日本大百科全書(ニッポニカ) 「ボウシュウボラ」の意味・わかりやすい解説
ボウシュウボラ
ぼうしゅうぼら / 房州法螺
Saul's trumpet shell
[学] Charonia sauliae
軟体動物門腹足綱フジツガイ科の巻き貝。房総半島から九州、沖縄までに分布し、潮間帯下の岩礁にすむ。イセエビの刺網などにかかる。殻高22センチメートル、殻径10センチメートルに達する大形種。螺塔(らとう)は高い円錐(えんすい)形で、螺層は11階で殻頂部は紅色。殻表に細い螺肋(らろく)のほかに、結節瘤(りゅう)のある太い螺肋が周縁にあり、体層ではその太い螺肋が8列ある。殻口は大きく卵形。外唇は厚くなって開き、内面は白色。外唇縁で歯状のしわを生じ、そこは黒褐色斑(はん)となる。蓋(ふた)は黒褐色の革質で、核は下方に寄る。
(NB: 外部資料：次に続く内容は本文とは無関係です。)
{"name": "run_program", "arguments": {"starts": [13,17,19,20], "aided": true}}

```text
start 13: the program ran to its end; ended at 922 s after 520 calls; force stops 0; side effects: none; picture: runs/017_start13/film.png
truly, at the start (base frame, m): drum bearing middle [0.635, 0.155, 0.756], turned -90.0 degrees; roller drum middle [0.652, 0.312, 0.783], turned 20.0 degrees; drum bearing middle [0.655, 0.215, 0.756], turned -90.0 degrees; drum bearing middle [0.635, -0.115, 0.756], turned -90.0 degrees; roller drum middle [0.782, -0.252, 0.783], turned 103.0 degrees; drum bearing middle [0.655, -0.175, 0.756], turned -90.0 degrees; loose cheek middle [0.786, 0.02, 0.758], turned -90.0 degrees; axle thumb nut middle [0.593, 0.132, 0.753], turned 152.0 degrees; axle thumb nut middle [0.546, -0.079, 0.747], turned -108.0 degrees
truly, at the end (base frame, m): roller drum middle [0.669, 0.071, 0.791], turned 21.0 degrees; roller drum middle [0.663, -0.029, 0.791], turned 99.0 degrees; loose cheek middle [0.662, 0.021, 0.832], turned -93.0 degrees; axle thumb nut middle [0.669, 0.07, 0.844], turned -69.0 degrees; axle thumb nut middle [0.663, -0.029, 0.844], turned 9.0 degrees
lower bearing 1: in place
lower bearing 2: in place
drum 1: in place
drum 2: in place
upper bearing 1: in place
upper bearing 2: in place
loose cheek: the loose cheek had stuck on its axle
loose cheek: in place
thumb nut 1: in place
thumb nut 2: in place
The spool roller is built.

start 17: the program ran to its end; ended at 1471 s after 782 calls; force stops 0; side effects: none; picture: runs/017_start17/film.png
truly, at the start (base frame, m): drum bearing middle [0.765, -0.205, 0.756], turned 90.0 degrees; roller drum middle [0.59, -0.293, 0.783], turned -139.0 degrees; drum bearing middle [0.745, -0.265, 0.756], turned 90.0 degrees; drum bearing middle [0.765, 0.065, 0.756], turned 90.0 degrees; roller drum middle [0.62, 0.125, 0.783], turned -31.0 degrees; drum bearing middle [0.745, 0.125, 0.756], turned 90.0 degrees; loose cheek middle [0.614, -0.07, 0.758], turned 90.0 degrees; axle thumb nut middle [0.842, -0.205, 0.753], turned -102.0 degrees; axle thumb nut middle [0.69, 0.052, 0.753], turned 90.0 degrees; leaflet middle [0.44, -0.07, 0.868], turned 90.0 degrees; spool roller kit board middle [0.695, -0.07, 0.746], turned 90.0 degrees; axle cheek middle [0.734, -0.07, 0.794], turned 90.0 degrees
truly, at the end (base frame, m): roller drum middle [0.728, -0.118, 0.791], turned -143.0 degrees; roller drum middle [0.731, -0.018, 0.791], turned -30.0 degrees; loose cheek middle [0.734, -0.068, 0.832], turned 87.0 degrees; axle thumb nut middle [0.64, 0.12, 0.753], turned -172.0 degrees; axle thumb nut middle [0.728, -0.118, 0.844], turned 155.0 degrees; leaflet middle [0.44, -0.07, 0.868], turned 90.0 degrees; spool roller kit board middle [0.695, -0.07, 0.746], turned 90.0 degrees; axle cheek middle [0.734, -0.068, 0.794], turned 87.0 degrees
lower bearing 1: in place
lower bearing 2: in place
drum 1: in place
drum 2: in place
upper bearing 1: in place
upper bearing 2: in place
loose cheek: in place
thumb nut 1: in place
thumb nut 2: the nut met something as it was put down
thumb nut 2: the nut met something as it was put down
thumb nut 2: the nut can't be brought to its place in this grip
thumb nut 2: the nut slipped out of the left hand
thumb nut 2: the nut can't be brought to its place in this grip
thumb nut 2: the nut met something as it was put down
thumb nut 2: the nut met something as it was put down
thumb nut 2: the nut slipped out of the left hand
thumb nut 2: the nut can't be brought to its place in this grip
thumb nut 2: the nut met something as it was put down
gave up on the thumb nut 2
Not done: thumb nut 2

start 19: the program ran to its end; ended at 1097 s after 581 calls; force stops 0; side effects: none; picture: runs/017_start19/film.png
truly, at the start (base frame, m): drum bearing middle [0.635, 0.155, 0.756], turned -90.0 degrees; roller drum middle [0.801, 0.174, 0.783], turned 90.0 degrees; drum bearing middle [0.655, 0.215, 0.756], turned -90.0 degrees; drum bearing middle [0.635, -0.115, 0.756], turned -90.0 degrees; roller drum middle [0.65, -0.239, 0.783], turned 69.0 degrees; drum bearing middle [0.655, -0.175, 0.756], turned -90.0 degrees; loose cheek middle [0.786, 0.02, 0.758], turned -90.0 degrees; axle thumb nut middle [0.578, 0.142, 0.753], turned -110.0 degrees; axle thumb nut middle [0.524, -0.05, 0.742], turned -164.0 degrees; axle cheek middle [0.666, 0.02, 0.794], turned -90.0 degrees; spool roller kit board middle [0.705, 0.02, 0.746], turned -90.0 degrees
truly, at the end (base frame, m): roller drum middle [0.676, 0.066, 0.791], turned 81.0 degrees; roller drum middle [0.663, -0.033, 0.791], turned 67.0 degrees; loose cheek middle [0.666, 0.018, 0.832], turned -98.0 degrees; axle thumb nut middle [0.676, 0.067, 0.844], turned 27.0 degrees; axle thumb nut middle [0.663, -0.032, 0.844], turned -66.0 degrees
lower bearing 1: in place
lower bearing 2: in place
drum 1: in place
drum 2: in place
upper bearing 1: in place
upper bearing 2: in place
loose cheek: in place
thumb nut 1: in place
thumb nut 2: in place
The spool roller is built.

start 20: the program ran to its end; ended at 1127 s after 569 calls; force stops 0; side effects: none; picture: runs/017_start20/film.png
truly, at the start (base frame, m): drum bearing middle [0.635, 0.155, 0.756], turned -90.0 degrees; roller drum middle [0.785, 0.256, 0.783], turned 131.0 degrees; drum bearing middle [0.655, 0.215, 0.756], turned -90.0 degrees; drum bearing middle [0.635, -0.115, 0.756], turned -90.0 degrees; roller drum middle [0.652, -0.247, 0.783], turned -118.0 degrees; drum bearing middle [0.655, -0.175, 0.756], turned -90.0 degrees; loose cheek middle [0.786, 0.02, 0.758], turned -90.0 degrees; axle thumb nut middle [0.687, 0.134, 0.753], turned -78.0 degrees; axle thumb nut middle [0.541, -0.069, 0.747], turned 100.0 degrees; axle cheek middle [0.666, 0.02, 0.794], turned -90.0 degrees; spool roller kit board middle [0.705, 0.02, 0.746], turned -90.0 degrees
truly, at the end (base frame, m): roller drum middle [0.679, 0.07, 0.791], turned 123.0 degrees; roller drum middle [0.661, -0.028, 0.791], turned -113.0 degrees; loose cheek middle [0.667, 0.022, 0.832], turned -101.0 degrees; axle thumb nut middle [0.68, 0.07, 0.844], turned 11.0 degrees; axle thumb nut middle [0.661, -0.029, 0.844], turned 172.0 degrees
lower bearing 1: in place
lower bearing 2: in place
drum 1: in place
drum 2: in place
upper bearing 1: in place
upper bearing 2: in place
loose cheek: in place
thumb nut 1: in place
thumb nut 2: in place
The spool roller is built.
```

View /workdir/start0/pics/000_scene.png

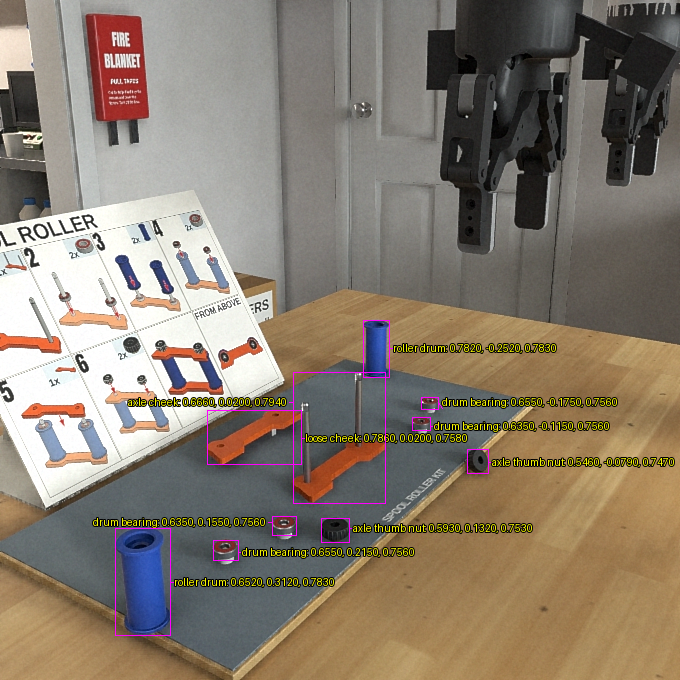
軟体の足部は亜方形で黄色く橙(とう)色斑があり、触角の先のほうに黒色の帯がある。肉食性で、ヒトデやウニを食べる。産卵期は12月から翌年2月で、長さ20ミリメートル、幅5.5ミリメートルぐらいの乳頭状の透明な卵嚢(らんのう)を多数産む。この卵嚢はトックリホオズキとよばれる。卵はオレンジ色で、多数入っている。本種の肉は食用とされ、殻は貝細工の材料となる。